《 37. Bölüm- 1. Part 》

16 2 0
                                    

Defne'nin Ağzından;

"Of Demir ya! Kendim yürüyebilirim." diye çemkirdim. Çıkış işlemlerim bitmişti. Artık şu lanet olası hastaneden çıkıyordum. Ama Mert için aynı şey söz konusu değildi. 2 haftaya yakındır gözlerini açmamıştı. Bense onu sadece bir kere o da çok yalvararak görebilmiştim. Demir'in inadını kırmak kolay değildi malesef.

Hastaneden çıkmadan da görmek istiyordum. Ama sabahtan beri beyefendi inadını kıramıyordu bir türlü. Demir'in koluna son umutla odanın kapısından çıkarken yapıştım. "Aşkım lütfen son kez göreyim!" dedim. Demir bana yandan bir bakış atıp "Defne sana son kez söylüyorum. Doğru eve!" diyerek bağırdı. Bende sinirle "İyi be tamam inatçı keçi!" diyerek kolundan çıktım. Alçılarım çıkmıştı ve karnımdaki yara biraz iyiydi. Bu yüzden kendim yürüyebiliyordum.

Ateş ve Asya yanımızda bize bakıp sırıtıyorlardı. Onlara sinirle bakıp "Ne diye sırıtıyorsunuz siz! Biraz yardım etseniz diyorum!" diye çıkıştım. Ateş hemen ciddileşerek "Demir kıza da hak ver biraz görsün işte nolacak. Hem sen olacaksın yanında." diyerek göz kırptı. Bende hemen Demir bakıp nolursun bakışları atıyordum. Sonunda bıkkınca nefes veren sevgilim "Tamam ama 5 dakika bile sürmeyecek!" dedi ve Mert'in odasına ilerlemeye başladık.

Mert'in odasının önünde kendi adamları vardı. Bizi gördüklerinde gerildiler aynı şekilde Demir'de.
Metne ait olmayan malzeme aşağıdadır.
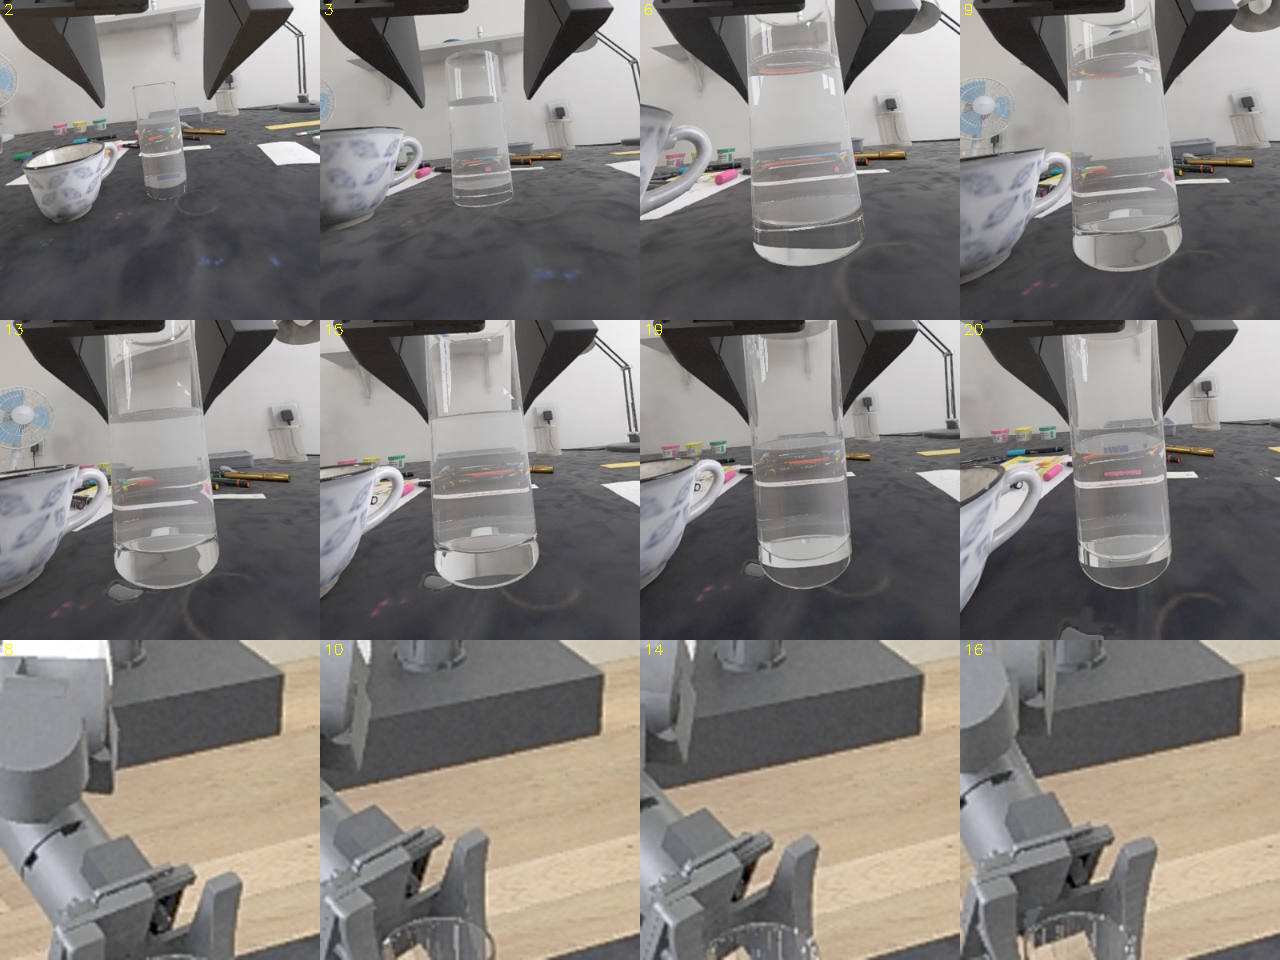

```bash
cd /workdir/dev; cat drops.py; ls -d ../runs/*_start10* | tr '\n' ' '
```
Hemen beni kendine çekti. Adamlara delici bakışlarını yolladı ve adamlarda sert bir şekilde kapının önünden çekildiler. İçeriye girdiğimizde Mert'in yanına yaklaştım. Demir hemen arkamdaydı. İlk seferde gördüğüm gibiydi hareketsiz boylu boyunca yatıyordu. "Mert ben tekrar özür dilerim. Benim sinirim yüzünden başımıza bunlar geldi. Ama bak ben ayağa kalktım hadi sende kalk artık." dedim ve gözyaşlarımdan biri firar etti.

O an kafamı öne eğdim ve o ses duyuldu. Makinadan gelen o ses ile dehşetle kafamı kaldırıp makinaya baktım. Düz çizgiyi gördüğüm anda Ateş'e döndüm. "A-ateş bir şeyler yap! Doktor'u çağırın!" diye avazım çıktığı kadar bağırdım. Demir beni kendine çekerken yerimde çırpınıp Demir'in koluna yapıştım. Göğsünde korkudan ağlamaya başladığım sırada Ateş Mert'e müdahale ediyordu. Mert'in adamlarıda doktor ve hemşireyi çoktan çağırmıştı. Ateş işini ustalıkla yapıyor ve hemşire eline şok cihazını uzatıyordu. Bu manzaranın ortasında sadece ağlıyordum. Doktor bize dönüp "Lütfen dışarıya!" diye uyardı.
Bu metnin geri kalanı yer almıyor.